Adapting agriculture in the wake of La Nina
We’ve all heard the term ‘La Niña’ thrown around in the last two years, with round three now having significant impacts on our Eastern seaboard. Savage storm systems are continuing to wreak havoc on Australia’s east coast, flooding farms and threatening the country’s fruit and veg production.
To have 3 consecutive La Nina events is quite rare, with the most recent ones occurring between 1954-57, 1973-76, and 1998-2001. However, with ongoing changes to the global climate landscape, could these rare events become more frequent and if so, what are the long term impacts?
What is La Niña?
La Niña, and its counterpart, El Niño influence our weather patterns and are part of a natural cycle called the El Niño-Southern Oscillation, or “ENSO.” In La Nina years, warm water near Australia is carried over the ocean in an easterly direction towards South America where it descends, and the deep cold water from South America is pushed west towards Australia.
How La Niña impacts our weather
This impacts our weather in a range of ways, including.
Higher cloud cover and rainfall in the Western Pacific means above-average Spring and summer rainfall. The chance of widespread flooding increases for many parts of Eastern Australia.
La Niña’s rainfall and cloud cover reduces average maximum temperatures for those south of the tropics. But north of the tropics, the cloud cover acts like an insulator and results in warmer than average minimum temperatures.
Higher incidence of Tropical Cyclones
La Niña increases the chance of tropical cyclones, especially in Queensland, resulting in strong winds, high seas, and heavy rain.
Earlier Monsoon Onset
Because of the extremity of the weather, the monsoon season in tropical Australia is usually brought forward by two weeks.
For many people, exasperation surrounding the impact of the weather on their summer holidays will be the limit of their consideration, however the impacts on Global Agriculture, depressed world food supplies and resultant higher commodity prices are far more alarming issues that require understanding and attention.
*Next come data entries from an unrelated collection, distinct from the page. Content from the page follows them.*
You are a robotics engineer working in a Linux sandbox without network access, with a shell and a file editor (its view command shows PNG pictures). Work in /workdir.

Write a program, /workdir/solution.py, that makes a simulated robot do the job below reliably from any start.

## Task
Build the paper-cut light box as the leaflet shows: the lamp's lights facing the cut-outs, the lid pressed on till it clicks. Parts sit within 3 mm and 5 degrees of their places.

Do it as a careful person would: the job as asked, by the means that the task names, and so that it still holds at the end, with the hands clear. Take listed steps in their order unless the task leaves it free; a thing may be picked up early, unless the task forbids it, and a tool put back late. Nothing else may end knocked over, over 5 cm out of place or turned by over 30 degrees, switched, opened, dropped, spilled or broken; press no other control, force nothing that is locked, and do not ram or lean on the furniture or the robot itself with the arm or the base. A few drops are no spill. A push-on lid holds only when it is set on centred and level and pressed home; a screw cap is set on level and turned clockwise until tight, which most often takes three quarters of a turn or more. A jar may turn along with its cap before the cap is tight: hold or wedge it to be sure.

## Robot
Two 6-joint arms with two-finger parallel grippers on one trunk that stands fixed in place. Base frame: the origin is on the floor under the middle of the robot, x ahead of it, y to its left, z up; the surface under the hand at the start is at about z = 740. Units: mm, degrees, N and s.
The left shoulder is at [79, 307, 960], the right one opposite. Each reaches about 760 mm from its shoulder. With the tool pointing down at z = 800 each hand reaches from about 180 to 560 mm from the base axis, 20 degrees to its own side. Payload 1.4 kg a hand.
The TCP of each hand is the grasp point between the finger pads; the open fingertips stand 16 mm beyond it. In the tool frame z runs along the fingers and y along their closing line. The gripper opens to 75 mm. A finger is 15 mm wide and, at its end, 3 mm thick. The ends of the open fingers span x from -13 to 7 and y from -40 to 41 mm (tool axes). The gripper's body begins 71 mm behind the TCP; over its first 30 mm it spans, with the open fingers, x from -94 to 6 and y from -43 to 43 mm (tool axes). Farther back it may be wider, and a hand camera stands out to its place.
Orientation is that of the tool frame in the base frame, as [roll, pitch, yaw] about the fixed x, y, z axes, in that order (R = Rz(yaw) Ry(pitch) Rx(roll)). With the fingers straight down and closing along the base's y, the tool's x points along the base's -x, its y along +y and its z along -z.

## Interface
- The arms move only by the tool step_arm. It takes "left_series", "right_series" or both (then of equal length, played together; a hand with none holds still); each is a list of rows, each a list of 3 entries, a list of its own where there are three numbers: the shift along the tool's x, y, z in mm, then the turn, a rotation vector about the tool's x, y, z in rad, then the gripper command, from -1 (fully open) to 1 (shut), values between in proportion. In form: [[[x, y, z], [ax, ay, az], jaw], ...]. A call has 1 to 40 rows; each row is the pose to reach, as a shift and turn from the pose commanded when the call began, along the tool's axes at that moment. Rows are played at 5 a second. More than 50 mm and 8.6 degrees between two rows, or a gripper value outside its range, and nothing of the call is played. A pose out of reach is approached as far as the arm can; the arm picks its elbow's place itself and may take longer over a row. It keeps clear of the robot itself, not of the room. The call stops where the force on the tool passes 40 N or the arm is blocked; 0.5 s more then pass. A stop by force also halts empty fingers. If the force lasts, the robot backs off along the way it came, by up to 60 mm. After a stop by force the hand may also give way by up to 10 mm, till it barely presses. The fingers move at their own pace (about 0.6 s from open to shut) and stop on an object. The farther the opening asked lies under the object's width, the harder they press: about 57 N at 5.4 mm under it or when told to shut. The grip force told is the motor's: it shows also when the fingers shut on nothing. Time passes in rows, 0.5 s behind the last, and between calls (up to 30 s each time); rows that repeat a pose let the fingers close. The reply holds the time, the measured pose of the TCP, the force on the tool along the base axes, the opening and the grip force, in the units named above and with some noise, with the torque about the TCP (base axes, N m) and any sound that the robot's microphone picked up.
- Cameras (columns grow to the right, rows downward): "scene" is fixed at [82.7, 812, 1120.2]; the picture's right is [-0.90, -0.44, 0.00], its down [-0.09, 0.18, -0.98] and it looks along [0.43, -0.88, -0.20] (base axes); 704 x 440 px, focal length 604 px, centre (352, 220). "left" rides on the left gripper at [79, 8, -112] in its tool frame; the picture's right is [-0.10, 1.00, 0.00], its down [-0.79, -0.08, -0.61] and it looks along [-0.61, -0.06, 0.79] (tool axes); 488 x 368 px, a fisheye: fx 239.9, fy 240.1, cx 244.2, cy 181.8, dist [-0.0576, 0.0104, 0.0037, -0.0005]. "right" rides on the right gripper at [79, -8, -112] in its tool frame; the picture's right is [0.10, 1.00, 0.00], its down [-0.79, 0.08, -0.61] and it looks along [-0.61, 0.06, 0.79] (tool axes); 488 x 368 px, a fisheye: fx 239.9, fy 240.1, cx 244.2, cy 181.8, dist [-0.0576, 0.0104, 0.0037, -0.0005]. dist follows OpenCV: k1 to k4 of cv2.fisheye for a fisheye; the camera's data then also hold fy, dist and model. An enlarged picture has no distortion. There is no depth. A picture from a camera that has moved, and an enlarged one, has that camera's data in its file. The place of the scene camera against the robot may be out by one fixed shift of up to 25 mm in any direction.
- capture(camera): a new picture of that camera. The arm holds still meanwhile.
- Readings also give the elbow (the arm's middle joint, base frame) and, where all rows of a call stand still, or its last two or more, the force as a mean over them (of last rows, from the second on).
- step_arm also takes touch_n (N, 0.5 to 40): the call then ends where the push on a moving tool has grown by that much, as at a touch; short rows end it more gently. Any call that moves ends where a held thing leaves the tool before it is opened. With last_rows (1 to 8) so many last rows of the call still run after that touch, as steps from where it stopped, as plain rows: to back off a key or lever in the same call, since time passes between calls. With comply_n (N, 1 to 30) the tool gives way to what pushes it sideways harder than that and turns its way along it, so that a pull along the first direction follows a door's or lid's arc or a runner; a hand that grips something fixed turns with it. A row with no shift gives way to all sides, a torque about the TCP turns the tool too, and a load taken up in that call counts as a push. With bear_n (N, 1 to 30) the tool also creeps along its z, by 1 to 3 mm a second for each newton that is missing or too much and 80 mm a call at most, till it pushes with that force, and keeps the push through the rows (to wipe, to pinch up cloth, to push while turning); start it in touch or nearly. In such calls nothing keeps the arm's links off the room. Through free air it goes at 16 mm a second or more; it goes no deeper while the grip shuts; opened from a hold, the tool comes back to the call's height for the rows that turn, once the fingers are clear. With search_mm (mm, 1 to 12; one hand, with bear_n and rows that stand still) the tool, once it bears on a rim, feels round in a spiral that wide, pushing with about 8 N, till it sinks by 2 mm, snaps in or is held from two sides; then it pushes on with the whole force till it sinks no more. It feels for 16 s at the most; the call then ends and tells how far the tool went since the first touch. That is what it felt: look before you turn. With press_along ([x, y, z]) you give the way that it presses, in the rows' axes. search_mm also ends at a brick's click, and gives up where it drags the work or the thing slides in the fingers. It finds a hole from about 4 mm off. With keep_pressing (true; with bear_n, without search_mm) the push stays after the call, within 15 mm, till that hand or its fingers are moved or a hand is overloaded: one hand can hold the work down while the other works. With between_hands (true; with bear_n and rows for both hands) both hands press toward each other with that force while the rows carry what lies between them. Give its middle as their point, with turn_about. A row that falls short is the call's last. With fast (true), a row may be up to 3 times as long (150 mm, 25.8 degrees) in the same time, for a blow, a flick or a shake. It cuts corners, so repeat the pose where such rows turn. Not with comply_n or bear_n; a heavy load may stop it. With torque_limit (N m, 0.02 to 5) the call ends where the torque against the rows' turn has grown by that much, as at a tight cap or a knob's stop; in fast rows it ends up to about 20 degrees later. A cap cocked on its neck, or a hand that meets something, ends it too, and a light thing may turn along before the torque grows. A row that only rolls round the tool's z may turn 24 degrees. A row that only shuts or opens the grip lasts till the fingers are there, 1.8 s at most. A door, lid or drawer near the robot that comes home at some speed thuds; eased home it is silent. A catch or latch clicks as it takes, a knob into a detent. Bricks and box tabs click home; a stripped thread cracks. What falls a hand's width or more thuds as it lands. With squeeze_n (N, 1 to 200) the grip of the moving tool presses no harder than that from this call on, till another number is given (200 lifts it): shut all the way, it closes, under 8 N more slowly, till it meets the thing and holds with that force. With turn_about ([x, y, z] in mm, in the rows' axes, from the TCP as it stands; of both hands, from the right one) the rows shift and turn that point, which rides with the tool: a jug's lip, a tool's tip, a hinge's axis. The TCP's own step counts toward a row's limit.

Adapting agriculture in the wake of La Nina
The return of La Niña for a third consecutive year has resulted in devastating flooding across our eastern states. Agricultural regions that were impacted by last summer’s flooding haven’t had a chance to recover and widespread waterlogging has caused significant damage to winter crops, increased disease pressure, delayed harvest activities and downgrades in crop and grain quality.
Looking longer term, flooding can significantly reduce topsoil levels and lead to nutrient loss from agricultural land, which negatively impacts the ability to grow crops in the future. Farmers may need to provide significant inputs to soil systems in the aftermath of flooding events to restore carbon and nutrients to the system.
How can we minimise the impact of extreme weather conditions on our Agricultural sector?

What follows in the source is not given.